Аллен, равнодушно следивший за его движениями, увидев, чей это портрет, тоже встал.
— Мария… — выдохнул он.
— Да, — сказал Клаус. — Так зовут эту девушку. Она самая красивая на «Йоми Мару» и из всех, кого мне приходилось когда-либо рисовать.
— Согласен с вами, — сказал Каяхара. — Когда мы с мисс Марией были в ресторане, мужчины не сводили с нее глаз.
Слушая эти слова капитана, Аллен тоже не сводил глаз с портрета. Художник выбрал для него фоном штормовой океан. Неистовая стихия, пенные гребни и спокойное, безмятежное лицо молодой женщины. Такое знакомое, родное.
— Уважаемый Клаус, назовите цену. Я покупаю портрет, — предложил Аллен.
— Он не продается. Я уже сказал, что хочу его подарить этой девушке.
— Марии Леоновой сейчас нездоровится.
— Что с ней случилось?
— Сильные головные боли.
— Когда она мне позировала, я видел в ее глазах боль. Что-то мучило ее.
— Господин художник, почему бы вам не встретиться с девушкой чуть позже, когда мы выйдем в море? — предложил капитан.
— Американские друзья хлопочут за меня.
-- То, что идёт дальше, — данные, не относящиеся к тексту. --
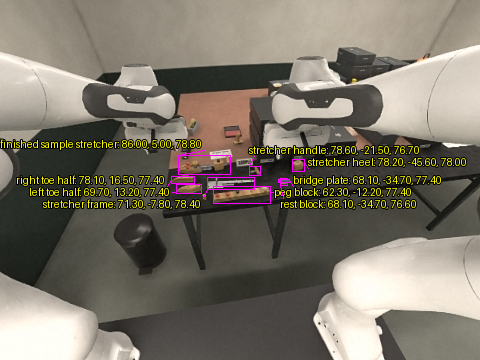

И хотят отправить в Европу на пассажирском судне ближайшим рейсом.
— Надеюсь, вы не заберете с собой картину? — спросил Аллен.
Клаус задумался.
— Так и быть. Сделайте это от моего имени, мистер Аллен. Вот мой венский адрес. Напишите, понравился ли ей портрет.
Аллен принял из рук Клауса портрет, и ему показалось, что он обнял Марию.
— Как себя чувствуешь, дорогая?
— Гораздо лучше. Меня усыпил дождь, и мне приснился сон. Но я его не досмотрела.
— Это я виноват, что разбудил тебя. Что же ты видела?
— Много чего видела. Видела маму, склонившуюся над швейной машинкой… Потом бегала по лужам… Видела каток во дворе… Мужика в тулупе, который меня однажды испугал до смерти… Золотую паутину на нашем чердаке, а в ней — зеленую-презеленую муху… Видела папу, он читал нам с сестрой Евангелие… Соседского мальчика Митю, грызущего яблоко… Видела бабушку перед иконкой, ее сгорбленную спину… И дедушку видела, как он закуривает трубку от свечи… А перед тем, как ты разбудил меня, пыталась залезть на дерево. И не удержалась… Видишь, шрам на локте…
Она приподняла рукав.
— Ты хотела бы вернуться назад, в свой сон?
— Нет. Потому что там не было тебя.
Аллен взял ее руки в свои:
— Скажи откровенно. Тебе и в самом деле стало лучше?
— Когда ты рядом, боль отступает. Но когда уходишь, когда тебя нет…
— Давай договоримся… Нам осталось быть в Нью-Йорке три или четыре дня. Это время ты проведешь в палате. Запомни, для тебя я еще и начальник колонии.
— И в ответе за своих подчиненных, — досказала Мария и обняла его за плечи.
— Да, отвечаю. За их здоровье и жизнь.
— Раз так, я согласна. Отвези меня утром в госпиталь. А сейчас налей нам вина.
— Тебе нельзя.
— Я только пригублю.
— За нас с тобой!
— За нашу любовь!
— У меня для тебя подарок.
— Еще один? Ты ведь недавно подарил мне браслет.
— Угадай, что я принес на этот раз.
Началась игра, такая знакомая и любимая ими.
— Что-то маленькое? Что можно сжать в кулаке? — предположила Мария.